Consider safety concerns and entertainment needs when picking the right place for your fire pit.

Choosing the best place for a fire pit

Fire pits are a fun and useful addition to your patio or backyard. It instantly becomes a place in your backyard to gather and make memories.

Before you get your new fire pit home, there are a number of points to consider – the most important being location. Where you place your outdoor fire pit should be considered carefully, as it’s important to both your safety and your enjoyment of your new backyard feature.

IDEAL FIRE PIT LOCATIONS

Here’s a guide to choosing the position for your new outdoor fire pit.

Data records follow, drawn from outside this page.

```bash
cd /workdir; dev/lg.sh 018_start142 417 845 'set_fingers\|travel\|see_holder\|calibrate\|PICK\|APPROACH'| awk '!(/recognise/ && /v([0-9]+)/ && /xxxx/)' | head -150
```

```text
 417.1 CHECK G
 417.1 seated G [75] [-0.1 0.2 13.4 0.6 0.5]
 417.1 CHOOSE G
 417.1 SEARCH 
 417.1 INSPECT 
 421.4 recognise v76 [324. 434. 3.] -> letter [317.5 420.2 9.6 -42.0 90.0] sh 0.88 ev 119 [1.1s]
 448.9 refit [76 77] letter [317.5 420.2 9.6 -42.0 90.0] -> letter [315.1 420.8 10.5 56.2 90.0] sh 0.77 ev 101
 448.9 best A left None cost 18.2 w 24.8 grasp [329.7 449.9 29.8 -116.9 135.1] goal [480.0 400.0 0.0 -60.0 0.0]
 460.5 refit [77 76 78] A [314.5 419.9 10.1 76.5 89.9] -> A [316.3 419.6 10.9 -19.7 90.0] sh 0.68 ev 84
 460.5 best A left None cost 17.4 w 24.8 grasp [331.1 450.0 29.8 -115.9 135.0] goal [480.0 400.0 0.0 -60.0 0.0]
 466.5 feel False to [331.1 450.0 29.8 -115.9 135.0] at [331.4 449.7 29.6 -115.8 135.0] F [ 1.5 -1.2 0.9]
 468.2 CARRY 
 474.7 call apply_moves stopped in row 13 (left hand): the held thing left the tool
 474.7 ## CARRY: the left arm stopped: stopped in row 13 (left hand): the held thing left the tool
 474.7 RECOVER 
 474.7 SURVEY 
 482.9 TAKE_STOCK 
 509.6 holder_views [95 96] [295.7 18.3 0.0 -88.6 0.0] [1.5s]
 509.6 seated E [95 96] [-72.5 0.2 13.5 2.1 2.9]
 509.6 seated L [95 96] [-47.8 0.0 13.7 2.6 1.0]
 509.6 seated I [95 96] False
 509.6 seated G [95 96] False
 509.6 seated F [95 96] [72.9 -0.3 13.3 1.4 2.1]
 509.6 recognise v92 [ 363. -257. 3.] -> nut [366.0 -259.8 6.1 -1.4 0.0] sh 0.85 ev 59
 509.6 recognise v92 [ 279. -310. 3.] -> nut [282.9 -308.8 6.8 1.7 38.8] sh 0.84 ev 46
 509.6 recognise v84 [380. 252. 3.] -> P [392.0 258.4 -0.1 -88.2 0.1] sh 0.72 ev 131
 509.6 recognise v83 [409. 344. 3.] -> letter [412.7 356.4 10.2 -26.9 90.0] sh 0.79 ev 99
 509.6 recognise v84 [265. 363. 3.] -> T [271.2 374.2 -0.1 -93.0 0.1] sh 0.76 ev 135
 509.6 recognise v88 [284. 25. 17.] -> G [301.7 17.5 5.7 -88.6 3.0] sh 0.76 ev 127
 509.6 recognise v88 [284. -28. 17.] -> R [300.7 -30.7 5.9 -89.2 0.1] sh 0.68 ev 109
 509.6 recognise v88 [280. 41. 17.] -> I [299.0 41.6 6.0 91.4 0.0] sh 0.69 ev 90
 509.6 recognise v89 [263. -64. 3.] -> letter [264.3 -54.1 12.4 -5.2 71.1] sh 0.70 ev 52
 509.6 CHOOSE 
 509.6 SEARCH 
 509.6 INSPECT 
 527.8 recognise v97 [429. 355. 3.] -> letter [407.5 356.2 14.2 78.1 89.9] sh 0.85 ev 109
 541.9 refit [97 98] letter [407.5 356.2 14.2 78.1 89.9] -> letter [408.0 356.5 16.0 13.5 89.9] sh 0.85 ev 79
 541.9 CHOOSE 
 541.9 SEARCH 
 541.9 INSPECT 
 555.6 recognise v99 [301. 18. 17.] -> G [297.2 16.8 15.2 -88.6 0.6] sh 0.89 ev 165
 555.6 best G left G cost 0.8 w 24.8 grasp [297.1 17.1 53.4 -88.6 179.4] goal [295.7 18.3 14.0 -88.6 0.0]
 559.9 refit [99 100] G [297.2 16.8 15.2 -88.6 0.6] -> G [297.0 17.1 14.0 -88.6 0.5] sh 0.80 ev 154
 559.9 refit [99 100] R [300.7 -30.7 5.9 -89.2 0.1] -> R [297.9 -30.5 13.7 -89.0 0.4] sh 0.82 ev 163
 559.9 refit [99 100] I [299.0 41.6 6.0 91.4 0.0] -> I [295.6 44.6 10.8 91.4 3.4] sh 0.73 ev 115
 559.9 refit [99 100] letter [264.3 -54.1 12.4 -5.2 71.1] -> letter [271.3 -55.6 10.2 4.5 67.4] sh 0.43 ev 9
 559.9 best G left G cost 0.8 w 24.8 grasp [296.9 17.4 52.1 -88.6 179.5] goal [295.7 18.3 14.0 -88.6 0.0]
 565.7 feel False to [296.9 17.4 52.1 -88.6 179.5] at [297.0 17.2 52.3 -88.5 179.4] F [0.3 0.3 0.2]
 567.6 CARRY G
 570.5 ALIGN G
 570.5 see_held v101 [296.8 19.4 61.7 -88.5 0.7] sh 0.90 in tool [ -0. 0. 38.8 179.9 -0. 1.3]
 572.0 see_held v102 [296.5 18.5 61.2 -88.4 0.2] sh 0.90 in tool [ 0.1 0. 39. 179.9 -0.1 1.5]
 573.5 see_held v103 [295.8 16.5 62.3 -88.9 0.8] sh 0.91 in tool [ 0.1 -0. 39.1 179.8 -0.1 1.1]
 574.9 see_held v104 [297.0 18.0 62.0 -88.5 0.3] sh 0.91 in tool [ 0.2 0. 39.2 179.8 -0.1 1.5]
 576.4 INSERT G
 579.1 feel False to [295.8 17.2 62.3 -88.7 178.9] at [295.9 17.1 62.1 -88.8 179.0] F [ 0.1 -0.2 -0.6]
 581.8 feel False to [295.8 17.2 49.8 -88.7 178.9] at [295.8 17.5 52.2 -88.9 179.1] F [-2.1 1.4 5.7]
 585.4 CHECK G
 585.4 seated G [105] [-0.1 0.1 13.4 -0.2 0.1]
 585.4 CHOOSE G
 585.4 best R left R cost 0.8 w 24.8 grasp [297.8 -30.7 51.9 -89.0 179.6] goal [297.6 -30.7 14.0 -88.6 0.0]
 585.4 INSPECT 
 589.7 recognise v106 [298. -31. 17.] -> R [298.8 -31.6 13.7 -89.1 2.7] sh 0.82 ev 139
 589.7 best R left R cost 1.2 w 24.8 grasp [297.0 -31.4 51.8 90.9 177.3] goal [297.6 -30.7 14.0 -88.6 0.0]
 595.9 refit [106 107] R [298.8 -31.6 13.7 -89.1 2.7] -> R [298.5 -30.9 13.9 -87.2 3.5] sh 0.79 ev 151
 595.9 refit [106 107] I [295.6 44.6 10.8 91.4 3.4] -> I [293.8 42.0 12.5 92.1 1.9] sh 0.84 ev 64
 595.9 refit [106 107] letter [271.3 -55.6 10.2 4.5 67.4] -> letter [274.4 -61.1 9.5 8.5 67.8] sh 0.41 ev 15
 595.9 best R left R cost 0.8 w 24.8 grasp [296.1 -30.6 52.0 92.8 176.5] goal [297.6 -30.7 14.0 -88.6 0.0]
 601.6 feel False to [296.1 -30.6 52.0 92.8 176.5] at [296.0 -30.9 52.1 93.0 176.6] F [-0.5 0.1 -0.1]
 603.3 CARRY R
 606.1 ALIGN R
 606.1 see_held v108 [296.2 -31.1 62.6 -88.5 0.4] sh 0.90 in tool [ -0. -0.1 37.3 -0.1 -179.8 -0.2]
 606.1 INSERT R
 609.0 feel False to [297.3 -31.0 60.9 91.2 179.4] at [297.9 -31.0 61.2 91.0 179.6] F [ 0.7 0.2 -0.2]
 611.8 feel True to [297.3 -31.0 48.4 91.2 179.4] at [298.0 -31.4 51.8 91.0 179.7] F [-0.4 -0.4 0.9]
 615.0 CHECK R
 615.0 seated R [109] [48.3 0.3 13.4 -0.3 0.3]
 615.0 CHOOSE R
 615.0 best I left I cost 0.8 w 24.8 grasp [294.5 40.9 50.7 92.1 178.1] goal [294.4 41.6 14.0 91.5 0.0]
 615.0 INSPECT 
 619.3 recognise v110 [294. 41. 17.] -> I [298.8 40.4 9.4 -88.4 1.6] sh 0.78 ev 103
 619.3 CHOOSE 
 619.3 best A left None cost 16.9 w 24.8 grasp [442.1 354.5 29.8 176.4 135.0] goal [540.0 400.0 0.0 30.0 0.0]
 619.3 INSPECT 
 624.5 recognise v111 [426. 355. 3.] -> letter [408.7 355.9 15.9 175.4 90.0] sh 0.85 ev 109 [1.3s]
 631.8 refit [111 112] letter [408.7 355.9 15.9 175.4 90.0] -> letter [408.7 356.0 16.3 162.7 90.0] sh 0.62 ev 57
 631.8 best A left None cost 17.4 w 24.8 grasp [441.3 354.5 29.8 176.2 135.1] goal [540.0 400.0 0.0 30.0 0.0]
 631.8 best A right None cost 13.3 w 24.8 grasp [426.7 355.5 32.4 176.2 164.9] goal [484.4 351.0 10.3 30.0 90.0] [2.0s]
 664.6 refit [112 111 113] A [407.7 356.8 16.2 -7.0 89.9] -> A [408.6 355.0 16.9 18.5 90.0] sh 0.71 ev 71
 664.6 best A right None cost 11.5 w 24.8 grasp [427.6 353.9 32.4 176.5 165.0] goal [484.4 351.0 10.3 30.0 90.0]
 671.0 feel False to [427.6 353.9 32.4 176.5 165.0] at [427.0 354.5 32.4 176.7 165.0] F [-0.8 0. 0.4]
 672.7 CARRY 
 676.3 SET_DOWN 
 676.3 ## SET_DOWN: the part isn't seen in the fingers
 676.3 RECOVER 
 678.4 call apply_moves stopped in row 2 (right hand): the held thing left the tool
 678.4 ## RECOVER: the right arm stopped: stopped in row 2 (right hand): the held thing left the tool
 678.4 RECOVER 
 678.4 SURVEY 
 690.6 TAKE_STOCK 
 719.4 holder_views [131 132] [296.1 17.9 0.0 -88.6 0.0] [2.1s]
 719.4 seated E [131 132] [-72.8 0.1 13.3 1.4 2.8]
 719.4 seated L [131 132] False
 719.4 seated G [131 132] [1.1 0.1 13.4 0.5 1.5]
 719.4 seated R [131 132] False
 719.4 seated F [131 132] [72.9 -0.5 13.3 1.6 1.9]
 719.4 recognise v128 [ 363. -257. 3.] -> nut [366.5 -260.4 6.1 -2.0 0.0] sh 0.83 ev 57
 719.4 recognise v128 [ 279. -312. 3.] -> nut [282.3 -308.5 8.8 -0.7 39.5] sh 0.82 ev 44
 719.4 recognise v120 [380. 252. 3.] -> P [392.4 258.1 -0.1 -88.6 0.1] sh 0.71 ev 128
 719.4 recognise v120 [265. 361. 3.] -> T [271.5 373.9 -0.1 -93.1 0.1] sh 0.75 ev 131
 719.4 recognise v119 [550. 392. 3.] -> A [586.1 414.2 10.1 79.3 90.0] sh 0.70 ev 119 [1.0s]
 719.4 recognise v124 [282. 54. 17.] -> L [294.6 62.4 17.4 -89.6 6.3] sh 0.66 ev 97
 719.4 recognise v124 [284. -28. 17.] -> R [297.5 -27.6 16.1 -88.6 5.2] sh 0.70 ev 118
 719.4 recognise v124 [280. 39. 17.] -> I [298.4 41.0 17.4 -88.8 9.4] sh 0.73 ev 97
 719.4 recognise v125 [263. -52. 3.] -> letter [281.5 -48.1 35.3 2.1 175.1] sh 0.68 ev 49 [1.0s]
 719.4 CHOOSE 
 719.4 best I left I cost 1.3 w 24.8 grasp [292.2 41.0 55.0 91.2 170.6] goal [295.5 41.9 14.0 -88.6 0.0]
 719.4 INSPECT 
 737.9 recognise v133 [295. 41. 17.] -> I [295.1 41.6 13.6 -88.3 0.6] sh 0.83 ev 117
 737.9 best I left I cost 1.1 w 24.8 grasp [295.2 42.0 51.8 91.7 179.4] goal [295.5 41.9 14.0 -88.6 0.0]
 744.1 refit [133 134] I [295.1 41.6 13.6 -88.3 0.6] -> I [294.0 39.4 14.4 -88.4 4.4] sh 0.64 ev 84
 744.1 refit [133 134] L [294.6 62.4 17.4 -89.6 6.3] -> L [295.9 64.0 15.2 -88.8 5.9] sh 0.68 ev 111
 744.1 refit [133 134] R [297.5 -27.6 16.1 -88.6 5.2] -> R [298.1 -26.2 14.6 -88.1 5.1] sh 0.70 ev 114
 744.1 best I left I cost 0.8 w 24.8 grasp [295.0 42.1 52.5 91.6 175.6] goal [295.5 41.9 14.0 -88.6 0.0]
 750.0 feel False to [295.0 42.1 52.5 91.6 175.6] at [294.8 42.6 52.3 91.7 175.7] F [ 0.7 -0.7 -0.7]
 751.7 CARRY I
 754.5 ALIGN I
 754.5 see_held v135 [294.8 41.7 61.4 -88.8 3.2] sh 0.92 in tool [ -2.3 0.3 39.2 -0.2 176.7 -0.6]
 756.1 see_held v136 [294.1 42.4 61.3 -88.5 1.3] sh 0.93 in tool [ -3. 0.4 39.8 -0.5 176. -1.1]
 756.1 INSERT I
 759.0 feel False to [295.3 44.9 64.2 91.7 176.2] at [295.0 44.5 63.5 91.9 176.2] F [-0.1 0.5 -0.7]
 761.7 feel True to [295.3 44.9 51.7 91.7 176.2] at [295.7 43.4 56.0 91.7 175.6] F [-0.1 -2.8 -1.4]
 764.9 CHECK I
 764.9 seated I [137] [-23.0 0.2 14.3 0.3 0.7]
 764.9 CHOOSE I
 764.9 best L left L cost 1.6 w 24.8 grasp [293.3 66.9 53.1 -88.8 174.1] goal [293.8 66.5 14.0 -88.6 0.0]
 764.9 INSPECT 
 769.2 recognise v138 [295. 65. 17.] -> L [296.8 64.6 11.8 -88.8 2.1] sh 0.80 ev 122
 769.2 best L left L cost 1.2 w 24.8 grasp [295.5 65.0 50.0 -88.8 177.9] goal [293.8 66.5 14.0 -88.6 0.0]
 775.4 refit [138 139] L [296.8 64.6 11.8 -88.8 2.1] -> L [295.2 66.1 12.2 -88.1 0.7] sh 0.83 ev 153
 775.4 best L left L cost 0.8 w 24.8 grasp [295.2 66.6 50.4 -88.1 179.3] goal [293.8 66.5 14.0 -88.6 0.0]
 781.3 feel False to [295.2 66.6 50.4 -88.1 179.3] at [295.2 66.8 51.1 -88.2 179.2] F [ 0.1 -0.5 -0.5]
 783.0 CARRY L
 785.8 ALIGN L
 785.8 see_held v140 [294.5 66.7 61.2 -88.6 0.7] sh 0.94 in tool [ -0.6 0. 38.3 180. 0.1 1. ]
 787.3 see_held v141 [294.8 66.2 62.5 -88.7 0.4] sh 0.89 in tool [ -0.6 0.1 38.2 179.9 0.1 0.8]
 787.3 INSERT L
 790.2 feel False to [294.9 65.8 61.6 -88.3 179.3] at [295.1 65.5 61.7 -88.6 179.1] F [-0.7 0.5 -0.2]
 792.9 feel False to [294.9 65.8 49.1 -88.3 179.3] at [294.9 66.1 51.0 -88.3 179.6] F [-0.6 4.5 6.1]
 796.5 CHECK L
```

  • WHAT’S THE LAW? Check your local ordinances. Many communities require a minimum distance of 10 feet from a building. Depending on the municipality, you may also need an inspection from local fire officials to ensure your location is safe.
  • WATCH THE DRIFT: You will need a large open space to make sure that flames and floating embers will not drift into any plants, trees, branches, sheds or combustible materials.
  • PLAN THE SPACE: Consider the size of your fire pit. Use tape or chalk to mark where the fire pit will be. Make sure chairs are able to fit around the entire perimeter so the fire pit can be enjoyed from all sides.
  • SUITABLE SURFACE: Portable fire pits can be set on natural surfaces such as concrete, stone or gravel. Do not place a fire pit on a wooden deck. A permanent fire pit is commonly built on a base of gravel
  • FLAT SURFACE: The fire pit must rest on a level surface.
  • ENTERTAINING: For your own convenience, you will want to place your fire pit near or adjacent to other social areas such as a hot tub, patio or grill area.
  • FIRE CONCERNS: It’s also best to have your fire pit located within reach of a water hose. If it’s too far from a hose, have a bucket of sand nearby that can be used to extinguish the fire in an emergency.

 Extra tip: You may wish to install outdoor lighting near the fire pit to create the right ambieance. Unless you use solar-powered lighting, you should consider how close your fire pit is to an electrical source.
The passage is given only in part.